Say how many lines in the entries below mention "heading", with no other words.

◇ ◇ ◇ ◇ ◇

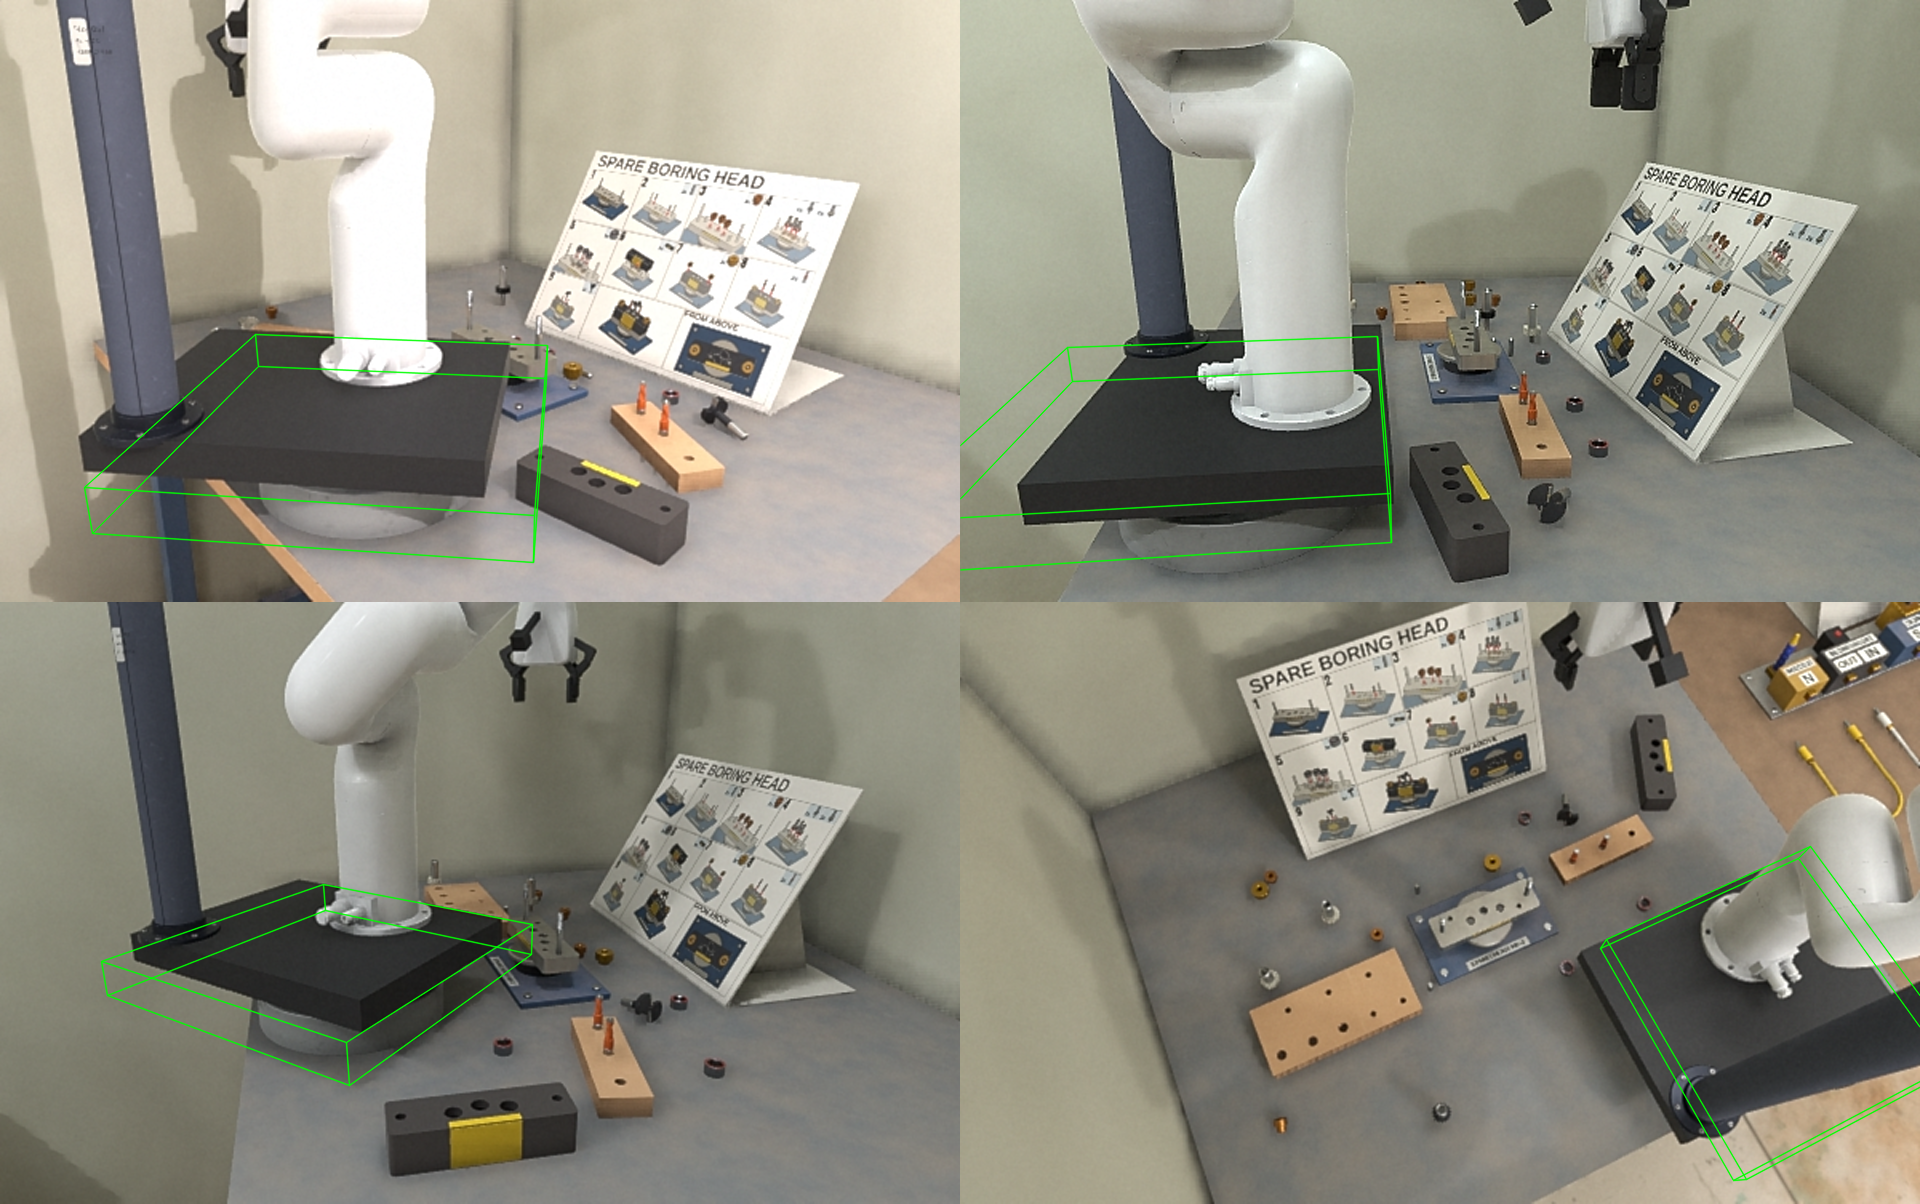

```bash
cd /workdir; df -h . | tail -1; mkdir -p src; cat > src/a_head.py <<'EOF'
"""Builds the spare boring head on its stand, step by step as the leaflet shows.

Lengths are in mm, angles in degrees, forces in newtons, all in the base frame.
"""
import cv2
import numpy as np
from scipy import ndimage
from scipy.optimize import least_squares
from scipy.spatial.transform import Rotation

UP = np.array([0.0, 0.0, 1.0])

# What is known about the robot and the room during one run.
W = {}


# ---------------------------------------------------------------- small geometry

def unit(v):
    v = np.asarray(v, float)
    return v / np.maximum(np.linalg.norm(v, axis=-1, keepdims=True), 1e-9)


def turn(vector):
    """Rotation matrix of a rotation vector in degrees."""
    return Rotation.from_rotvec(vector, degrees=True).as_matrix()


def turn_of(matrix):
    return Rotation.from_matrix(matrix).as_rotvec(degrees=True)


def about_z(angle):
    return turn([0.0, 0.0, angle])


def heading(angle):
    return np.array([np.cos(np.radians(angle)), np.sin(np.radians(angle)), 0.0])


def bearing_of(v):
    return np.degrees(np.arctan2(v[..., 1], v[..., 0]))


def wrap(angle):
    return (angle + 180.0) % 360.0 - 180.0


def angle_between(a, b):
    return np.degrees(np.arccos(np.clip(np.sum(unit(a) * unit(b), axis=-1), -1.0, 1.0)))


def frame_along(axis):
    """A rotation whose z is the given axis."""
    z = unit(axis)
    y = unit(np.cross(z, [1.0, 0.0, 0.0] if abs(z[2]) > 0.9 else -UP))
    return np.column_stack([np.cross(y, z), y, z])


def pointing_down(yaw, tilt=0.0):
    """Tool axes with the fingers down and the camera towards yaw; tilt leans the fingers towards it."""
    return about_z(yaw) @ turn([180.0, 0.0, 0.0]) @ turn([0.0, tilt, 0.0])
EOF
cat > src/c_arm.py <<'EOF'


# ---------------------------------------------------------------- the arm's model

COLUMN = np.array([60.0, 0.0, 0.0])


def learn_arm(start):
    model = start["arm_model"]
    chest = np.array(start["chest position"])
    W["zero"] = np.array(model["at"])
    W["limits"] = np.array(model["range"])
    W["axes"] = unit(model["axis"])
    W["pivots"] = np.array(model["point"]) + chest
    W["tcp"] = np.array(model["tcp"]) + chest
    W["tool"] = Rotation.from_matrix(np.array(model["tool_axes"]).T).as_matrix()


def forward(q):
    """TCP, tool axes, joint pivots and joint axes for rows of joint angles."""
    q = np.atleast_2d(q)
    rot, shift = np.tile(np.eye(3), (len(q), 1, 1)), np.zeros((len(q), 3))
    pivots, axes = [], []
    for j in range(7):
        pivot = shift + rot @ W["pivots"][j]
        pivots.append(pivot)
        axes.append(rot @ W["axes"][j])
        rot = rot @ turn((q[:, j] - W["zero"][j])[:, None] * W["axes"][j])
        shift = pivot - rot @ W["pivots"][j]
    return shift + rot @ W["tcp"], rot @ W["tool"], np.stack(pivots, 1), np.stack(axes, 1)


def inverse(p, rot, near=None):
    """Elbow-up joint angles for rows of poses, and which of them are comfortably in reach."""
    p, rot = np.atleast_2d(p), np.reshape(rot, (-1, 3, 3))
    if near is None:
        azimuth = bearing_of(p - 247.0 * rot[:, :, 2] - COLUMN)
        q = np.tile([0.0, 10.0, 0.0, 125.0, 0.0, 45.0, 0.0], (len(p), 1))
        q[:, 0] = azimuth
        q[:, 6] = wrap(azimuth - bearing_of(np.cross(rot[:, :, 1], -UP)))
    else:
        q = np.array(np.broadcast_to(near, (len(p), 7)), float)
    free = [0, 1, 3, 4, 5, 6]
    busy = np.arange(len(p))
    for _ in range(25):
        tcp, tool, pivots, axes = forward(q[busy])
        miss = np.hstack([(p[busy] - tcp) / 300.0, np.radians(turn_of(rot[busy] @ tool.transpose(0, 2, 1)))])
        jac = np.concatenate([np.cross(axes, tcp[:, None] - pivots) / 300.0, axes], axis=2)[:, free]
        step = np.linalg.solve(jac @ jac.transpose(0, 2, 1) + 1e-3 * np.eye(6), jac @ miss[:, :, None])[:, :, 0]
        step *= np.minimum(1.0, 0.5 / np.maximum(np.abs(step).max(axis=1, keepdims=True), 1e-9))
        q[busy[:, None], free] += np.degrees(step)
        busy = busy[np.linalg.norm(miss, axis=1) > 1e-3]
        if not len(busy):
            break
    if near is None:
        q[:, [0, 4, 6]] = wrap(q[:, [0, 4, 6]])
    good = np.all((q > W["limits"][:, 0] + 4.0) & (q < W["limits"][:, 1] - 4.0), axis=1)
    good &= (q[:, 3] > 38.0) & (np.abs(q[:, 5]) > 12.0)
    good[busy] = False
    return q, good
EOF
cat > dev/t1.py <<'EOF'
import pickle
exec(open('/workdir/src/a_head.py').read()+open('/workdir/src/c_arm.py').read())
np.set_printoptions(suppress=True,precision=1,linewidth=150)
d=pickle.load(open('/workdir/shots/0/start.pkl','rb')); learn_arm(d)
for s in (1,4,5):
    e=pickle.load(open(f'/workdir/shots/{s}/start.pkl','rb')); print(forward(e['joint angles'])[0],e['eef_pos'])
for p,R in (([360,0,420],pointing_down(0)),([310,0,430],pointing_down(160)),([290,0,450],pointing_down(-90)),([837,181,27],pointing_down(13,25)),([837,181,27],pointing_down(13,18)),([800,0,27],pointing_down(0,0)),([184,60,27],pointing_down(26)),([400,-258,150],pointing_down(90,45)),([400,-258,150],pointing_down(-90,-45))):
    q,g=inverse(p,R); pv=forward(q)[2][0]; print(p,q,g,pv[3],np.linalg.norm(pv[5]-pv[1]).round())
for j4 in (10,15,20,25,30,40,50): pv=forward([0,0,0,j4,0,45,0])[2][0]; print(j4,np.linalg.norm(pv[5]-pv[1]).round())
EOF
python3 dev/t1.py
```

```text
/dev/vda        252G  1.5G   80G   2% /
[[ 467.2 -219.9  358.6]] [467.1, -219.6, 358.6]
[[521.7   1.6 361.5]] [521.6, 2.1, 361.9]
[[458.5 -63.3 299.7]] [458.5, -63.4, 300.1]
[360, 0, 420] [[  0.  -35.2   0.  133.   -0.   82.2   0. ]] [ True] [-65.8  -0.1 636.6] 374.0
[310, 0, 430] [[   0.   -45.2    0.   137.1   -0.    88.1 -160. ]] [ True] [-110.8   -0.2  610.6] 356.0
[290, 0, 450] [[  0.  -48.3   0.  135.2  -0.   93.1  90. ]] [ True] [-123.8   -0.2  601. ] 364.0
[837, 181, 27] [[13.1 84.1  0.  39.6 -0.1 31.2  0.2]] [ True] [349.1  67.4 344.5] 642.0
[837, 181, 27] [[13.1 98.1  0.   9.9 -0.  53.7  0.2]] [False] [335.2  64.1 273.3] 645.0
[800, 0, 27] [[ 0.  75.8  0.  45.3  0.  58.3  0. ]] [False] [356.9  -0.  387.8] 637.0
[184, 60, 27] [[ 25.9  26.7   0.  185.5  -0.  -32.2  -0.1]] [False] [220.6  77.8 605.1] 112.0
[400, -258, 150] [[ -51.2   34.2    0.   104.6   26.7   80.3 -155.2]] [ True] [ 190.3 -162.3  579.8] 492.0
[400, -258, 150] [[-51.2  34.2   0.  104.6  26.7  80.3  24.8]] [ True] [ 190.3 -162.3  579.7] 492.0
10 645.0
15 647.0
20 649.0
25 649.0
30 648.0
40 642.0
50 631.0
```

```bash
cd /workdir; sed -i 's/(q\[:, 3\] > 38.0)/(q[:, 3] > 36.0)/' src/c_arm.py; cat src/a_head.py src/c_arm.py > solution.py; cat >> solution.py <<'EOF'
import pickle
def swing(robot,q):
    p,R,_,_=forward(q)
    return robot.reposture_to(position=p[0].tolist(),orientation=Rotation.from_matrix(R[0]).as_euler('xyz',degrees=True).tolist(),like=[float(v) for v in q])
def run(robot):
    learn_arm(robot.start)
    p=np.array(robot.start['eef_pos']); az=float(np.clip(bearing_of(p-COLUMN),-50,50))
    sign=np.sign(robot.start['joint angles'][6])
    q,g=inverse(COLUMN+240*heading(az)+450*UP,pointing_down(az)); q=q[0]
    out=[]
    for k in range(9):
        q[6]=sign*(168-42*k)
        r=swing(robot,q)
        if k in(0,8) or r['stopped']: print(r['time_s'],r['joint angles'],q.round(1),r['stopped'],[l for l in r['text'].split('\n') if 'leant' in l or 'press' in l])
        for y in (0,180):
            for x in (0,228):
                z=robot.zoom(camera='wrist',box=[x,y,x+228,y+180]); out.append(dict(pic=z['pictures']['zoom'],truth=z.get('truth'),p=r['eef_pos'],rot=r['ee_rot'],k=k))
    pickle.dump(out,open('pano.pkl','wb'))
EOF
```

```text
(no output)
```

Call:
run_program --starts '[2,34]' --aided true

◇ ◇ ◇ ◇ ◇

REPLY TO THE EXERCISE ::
2